Com drama até o fim, Corinthians vence nos pênaltis e avança no Paulista.
Imagem do Autor
Wanderson Oliveira / Meu Timão

O Corinthians realizou o seu primeiro confronto no ano que realmente pode ser chamado de teste para cardíaco. Corinthians e Portuguesa ficaram no empate no tempo normal e a decisão foi para os pênaltis, consagrando a classificação alvinegra. Mas eu pergunto, precisava ser assim?

Sabemos que a Portuguesa fez uma campanha surpreendente na primeira fase do Paulistão, tanto que conquistou o direito de jogar em casa. Mas é importante deixar claro que estamos falando de um time com orçamento milionário. Estamos falando do Sport Club Corinthians Paulista, campeão da Copa do Brasil, do Campeonato Paulista e da Supercopa do Brasil, um time que ainda possui em seu elenco o maior artilheiro da história da seleção holandesa.

E ainda assim passamos de forma sofrida.

Não quero tirar o mérito da Lusa, que fez muito bem o que se propôs e, em muitos momentos, jogou melhor que o Corinthians. Mas é justamente esse o questionamento. Por que um time com um elenco milionário, praticamente com seus titulares, não conseguiu oferecer o mínimo de perigo ao adversário?

Ganhar ou perder faz parte do futebol. O que não pode acontecer é não competir.

Dito isso, aconteceu aquilo que a maioria dos corinthianos, e até os aficionados por futebol, já imaginava. Gol do Corinthians no final do jogo para levar a decisão para os pênaltis.

Mesmo com o Corinthians apresentando o pior futebol dos últimos três jogos, eu sabia que empataríamos. E a partir dali todos estavam confiantes na classificação por causa do herói mais provável de todos, Hugo Souza.
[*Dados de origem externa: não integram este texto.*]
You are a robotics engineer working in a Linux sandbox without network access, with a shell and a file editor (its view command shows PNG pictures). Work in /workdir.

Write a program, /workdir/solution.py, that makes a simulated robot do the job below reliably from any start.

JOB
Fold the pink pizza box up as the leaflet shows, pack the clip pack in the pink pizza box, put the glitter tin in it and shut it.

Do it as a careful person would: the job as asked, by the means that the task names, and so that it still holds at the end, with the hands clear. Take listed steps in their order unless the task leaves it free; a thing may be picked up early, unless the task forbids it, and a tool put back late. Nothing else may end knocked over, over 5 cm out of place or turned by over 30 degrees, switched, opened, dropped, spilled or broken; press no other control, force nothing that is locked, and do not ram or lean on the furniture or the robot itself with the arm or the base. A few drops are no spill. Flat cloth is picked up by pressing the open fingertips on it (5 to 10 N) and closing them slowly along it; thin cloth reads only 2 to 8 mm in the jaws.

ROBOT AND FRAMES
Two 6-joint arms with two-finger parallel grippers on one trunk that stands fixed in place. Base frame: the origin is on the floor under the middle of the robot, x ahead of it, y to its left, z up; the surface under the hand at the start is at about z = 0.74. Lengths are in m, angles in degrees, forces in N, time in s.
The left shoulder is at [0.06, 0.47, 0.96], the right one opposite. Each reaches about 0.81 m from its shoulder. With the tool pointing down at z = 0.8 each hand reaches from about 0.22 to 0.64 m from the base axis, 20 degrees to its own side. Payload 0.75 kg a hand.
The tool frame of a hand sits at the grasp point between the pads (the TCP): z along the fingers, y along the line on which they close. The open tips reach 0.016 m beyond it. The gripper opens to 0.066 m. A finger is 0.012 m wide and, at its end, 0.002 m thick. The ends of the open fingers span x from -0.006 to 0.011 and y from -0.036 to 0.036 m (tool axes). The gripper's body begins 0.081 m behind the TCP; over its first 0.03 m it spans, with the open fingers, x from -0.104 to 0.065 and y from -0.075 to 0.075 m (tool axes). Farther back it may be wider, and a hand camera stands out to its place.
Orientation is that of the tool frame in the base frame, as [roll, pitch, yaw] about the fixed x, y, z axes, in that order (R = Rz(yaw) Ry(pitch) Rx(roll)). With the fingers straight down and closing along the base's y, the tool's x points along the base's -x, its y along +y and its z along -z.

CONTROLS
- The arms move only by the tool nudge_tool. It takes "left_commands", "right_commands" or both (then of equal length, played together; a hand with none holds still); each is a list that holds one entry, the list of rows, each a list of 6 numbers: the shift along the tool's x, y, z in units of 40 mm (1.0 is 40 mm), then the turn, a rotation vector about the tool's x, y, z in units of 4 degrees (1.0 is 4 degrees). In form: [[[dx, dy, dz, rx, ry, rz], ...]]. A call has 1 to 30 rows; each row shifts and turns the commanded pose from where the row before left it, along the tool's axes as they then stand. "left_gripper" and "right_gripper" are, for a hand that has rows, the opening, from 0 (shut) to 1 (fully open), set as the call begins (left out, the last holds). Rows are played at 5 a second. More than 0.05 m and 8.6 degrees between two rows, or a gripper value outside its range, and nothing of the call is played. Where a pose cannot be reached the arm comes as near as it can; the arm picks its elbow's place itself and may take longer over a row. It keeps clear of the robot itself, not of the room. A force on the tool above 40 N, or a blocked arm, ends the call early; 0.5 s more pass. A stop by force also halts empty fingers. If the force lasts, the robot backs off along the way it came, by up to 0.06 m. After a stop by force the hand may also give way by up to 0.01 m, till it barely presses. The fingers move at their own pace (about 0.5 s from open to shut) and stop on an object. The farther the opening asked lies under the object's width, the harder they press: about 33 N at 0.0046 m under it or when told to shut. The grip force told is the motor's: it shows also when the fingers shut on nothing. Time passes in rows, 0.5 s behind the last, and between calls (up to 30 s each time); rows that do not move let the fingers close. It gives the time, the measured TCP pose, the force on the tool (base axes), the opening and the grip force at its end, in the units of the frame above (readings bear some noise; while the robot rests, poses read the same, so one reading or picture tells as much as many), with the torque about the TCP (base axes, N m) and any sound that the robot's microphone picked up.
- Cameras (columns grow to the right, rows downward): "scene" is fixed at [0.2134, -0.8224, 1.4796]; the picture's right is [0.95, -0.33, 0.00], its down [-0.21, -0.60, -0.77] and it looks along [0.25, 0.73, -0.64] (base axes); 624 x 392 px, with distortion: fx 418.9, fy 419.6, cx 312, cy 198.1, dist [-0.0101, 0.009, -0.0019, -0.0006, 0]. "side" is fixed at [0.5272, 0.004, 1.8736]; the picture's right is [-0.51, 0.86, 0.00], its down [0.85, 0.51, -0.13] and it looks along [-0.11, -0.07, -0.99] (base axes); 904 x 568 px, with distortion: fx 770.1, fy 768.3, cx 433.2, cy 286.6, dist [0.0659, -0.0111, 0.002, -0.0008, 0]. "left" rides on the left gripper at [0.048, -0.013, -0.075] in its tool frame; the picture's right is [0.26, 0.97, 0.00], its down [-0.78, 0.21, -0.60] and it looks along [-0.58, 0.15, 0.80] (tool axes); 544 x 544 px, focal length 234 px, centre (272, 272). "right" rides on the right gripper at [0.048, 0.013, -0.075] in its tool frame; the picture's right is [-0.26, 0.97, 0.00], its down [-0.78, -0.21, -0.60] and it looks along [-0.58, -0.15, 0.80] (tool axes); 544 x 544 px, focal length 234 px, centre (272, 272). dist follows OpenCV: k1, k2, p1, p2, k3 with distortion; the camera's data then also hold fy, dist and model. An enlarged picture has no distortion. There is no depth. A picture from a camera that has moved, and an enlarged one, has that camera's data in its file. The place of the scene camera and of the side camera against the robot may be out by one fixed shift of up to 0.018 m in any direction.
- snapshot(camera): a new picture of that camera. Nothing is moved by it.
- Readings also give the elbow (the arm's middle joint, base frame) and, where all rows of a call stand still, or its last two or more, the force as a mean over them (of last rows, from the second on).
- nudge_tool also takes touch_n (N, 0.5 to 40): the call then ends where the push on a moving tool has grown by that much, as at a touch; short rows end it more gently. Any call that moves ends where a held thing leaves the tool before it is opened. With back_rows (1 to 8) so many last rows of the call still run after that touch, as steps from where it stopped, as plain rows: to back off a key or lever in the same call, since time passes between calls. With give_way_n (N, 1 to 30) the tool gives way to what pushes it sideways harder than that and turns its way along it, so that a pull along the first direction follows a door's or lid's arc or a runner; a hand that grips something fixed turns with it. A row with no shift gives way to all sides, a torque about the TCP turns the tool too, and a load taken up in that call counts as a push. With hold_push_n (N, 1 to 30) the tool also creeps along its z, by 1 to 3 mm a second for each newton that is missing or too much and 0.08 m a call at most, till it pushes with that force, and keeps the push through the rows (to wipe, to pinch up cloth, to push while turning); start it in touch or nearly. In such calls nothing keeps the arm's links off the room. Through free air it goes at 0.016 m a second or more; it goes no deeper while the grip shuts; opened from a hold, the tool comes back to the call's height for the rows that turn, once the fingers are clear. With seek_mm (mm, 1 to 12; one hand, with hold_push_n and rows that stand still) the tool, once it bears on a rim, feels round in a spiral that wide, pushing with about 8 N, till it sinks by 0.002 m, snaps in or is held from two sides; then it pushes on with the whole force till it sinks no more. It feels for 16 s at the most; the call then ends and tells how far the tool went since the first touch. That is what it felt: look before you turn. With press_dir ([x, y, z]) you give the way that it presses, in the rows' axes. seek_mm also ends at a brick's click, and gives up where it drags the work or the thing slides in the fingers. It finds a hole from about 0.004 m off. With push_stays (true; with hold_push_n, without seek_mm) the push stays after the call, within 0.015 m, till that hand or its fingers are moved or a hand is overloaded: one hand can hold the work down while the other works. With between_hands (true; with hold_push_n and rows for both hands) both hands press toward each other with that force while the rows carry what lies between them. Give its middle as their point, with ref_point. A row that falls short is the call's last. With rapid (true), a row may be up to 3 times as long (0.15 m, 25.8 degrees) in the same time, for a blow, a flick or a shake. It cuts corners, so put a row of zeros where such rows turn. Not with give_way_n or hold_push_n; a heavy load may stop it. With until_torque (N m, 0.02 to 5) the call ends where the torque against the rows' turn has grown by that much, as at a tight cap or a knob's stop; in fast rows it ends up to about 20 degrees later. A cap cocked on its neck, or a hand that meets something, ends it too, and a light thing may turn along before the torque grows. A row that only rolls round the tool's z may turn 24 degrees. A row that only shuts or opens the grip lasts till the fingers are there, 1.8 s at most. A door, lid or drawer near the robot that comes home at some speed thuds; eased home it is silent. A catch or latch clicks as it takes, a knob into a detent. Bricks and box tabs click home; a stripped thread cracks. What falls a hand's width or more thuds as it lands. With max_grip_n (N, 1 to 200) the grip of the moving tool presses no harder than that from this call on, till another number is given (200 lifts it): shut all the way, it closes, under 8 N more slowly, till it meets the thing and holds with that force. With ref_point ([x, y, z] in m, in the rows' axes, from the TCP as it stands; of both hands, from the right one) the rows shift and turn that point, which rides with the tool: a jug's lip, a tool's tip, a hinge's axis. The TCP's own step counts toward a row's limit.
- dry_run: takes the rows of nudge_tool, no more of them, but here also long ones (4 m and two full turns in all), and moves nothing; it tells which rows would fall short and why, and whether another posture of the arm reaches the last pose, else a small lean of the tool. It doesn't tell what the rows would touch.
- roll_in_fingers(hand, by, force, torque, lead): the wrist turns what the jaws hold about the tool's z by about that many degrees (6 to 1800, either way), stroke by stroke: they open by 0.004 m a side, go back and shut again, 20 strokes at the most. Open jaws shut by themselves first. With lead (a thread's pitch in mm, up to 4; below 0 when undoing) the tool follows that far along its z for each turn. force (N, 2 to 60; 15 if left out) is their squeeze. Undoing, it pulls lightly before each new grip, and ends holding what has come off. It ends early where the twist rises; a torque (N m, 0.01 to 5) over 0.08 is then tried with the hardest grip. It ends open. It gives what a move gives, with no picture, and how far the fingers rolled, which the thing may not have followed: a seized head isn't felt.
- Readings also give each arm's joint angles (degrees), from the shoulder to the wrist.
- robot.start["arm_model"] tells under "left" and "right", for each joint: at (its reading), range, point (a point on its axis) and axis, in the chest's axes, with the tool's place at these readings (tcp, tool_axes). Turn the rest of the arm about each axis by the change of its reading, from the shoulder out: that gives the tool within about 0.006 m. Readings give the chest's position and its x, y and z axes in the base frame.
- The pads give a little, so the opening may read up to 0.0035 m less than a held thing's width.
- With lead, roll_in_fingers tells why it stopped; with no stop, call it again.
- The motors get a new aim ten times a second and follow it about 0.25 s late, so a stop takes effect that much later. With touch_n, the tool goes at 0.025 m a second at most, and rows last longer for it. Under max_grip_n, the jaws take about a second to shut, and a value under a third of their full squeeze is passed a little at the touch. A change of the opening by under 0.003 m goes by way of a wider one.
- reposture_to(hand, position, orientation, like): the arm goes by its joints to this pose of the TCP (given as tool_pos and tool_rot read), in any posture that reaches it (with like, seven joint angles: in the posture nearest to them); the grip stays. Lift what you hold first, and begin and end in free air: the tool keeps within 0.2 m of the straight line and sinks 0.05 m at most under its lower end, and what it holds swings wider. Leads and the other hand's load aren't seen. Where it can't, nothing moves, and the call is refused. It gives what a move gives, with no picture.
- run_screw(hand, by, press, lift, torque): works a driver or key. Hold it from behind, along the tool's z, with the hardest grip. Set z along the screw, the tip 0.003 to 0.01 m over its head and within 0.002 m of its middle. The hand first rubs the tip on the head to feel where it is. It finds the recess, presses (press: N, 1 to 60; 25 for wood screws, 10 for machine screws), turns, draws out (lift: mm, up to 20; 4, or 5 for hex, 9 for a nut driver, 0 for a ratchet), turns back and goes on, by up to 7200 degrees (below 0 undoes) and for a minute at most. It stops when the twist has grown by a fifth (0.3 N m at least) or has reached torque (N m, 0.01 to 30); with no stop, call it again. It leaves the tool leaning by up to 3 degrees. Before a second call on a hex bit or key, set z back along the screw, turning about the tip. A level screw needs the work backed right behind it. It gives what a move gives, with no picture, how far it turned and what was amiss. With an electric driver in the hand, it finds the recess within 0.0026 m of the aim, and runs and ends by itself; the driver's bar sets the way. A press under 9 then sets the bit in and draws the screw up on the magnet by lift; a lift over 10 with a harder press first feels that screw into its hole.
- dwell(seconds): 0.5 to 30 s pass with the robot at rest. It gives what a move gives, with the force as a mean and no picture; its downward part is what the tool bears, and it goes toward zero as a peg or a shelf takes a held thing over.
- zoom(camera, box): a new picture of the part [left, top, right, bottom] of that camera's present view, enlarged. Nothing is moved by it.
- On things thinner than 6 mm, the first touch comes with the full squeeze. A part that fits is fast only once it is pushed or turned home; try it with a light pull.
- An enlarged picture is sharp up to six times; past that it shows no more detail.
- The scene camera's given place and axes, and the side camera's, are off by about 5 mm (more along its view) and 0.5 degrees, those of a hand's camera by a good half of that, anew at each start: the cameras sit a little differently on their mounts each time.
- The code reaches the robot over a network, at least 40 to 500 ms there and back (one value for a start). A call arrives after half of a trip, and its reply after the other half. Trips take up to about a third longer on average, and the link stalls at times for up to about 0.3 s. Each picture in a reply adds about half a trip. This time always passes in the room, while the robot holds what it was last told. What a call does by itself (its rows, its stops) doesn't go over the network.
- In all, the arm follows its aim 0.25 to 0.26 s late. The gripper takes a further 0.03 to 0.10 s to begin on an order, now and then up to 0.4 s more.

O melhor jogador do Corinthians nos últimos tempos. Um dos mais decisivos. Um goleiro que ainda pode ser questionado por algumas situações durante os 90 minutos, mas que, quando chega esse momento, todos sabem que vai salvar o Corinthians.

Hugo Souza simplesmente se tornou o terceiro maior pegador de pênaltis da história do Corinthians de forma isolada. Simplesmente incrível.

Talvez a maior aflição tenha sido pelos cobradores, até porque Rodrigo Garro desperdiçou logo a primeira cobrança. Mas ainda assim tínhamos o goleiro. Com ele, sabíamos que estávamos muito bem representados e que a classificação era possível.

E foi exatamente isso que aconteceu novamente, Hugo salvando o Corinthians e um sofrimento sem necessidade.

Eu mesmo com todos os corinthianos, questionando, ficando estressados, reclamando… somos hipócritas o suficiente para admitir uma coisa:

no fundo, adoramos passar sofrendo.

Porque, se não for sofrido…
não é Corinthians.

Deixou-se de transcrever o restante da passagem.